Now all roads lead to France and heavy is the tread
Of the living; but the dead returning lightly dance.
Edward Thomas, Roads

Tuesday, April 19, 2022

Women of the Irish Rising: A People's History

By Michael Hogan
Fondo Editorial Universitario, 2021
Jim Gallen, Reviewer

Constance Markiewicz,  Co-Organizer of the 1916 Easter Rebellion,  First Woman Elected to the British
House of Commons (1918)

As Roads readers are aware, the impact and history of the Great War extends far beyond the battlefields themselves. The war spawned social upheaval and provided an opportunity for others to make their stand. One of the most famous opportunistic risings was Dublin’s Easter Rising of 1916. That rising is well chronicled in Great War literature, but Women of the Irish Rising: A People’s History approaches it from a new perspective. Author Michael Hogan has skillfully woven the women’s story into that of the overall rising and the Great War in general.

More than other authors of some tomes on the subject, Hogan delves beneath the surface of a nationalistic rising to illustrate the disparate movements that brought it to a boil. There were human rights activists; think Sir Roger Casement, Erskine and Molly Childers; socialists, remember James Connolly; the Celtic revivalists, consider Joseph Plunkett; suffragettes, Margaret Frances Skinnider; labor organizers such as Helena Molony among the multitude of militant activists. Hogan also illustrates how the Great War influenced the rising, more so than the impact the rising had on the war, probably because it was negligible.

The women played a variety of roles including gun shooting warriors in the line, messengers, commissary provisioners, medical workers and whatever needed to be done. Some names are familiar, such as Countess Constance Markiewicz, some, like Nora Connolly, daughter of commander James, were associated with leaders, while others are more obscure, Dr. Kathleen Lynn being an example. It seems that women were more involved in the rising than in many insurrections, reflecting, perhaps both their enthusiasm for the cause and the need for aid from any possible source. Even so, the contrast between James Connolly’s admission of women to his command and their exclusion by other commanders is striking.

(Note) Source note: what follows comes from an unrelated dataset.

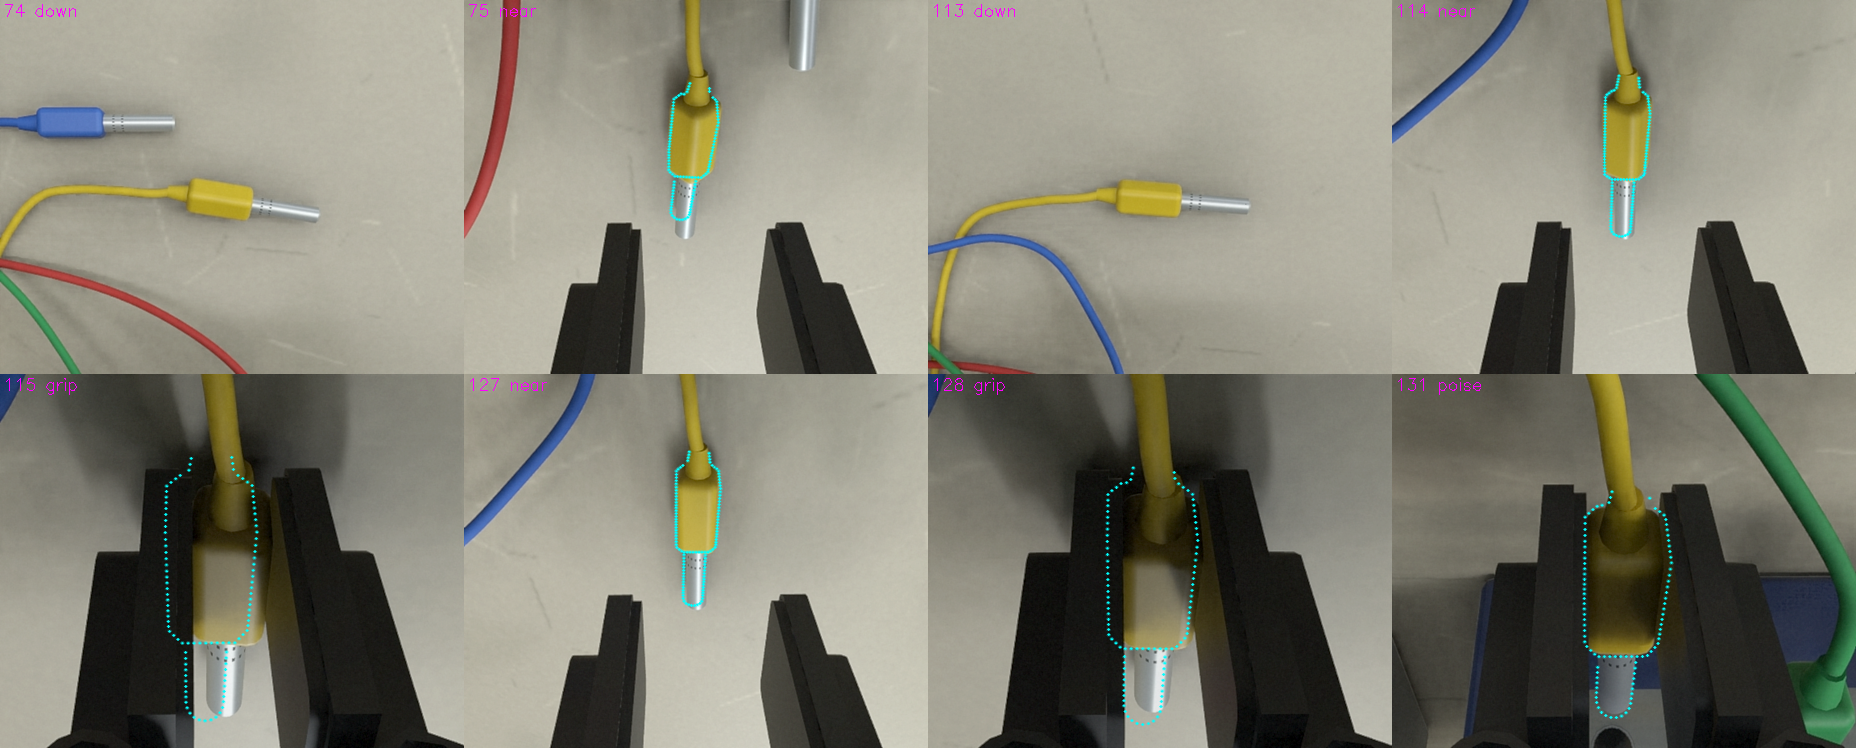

Margaret Skinnider (Center) Served as a Sniper and Was Wounded Three Times During the Easter Rebellion

Seeking to exploit the fact that the enemy of my enemy is my friend, Irish revolutionaries sought aid from Germany. Renowned for his humanitarian work in relation to the Belgian Congo, Sir Roger Casement utilized his prestige to gain access to Irish POWs whom he implored to join the fight for Irish independence (but only 52 out of 2,000 signed up) and to negotiate arms purchases, not donations, as I had believed previously.

The rising was not just a protest or a riot. It was urban warfare, aimed at seizing key points in Dublin and issuing propaganda statements to generate support throughout Ireland and abroad. Roads readers will appreciate the account of the Royal Navy’s pursuit of the Aud Norge with its German crew and cargo of munitions for the Irish that were lost when it was scuttled, as well as analysis of tactical errors that plagued both sides. Misjudgments arose in this, as in all wars. Prominent among them was the insurrectionists’ belief that the British would not shell Dublin; that was shattered when HMY Helga opened fire from the Liffey River on rebel headquarters at the General Post Office. The decision to surrender after a week of combat is shown as both calculated and controversial. Through it all a sense of almost comic civility prevailed, such as with the ceasefires to permit the caretaker of St. Stephen’s Green to feed the ducks.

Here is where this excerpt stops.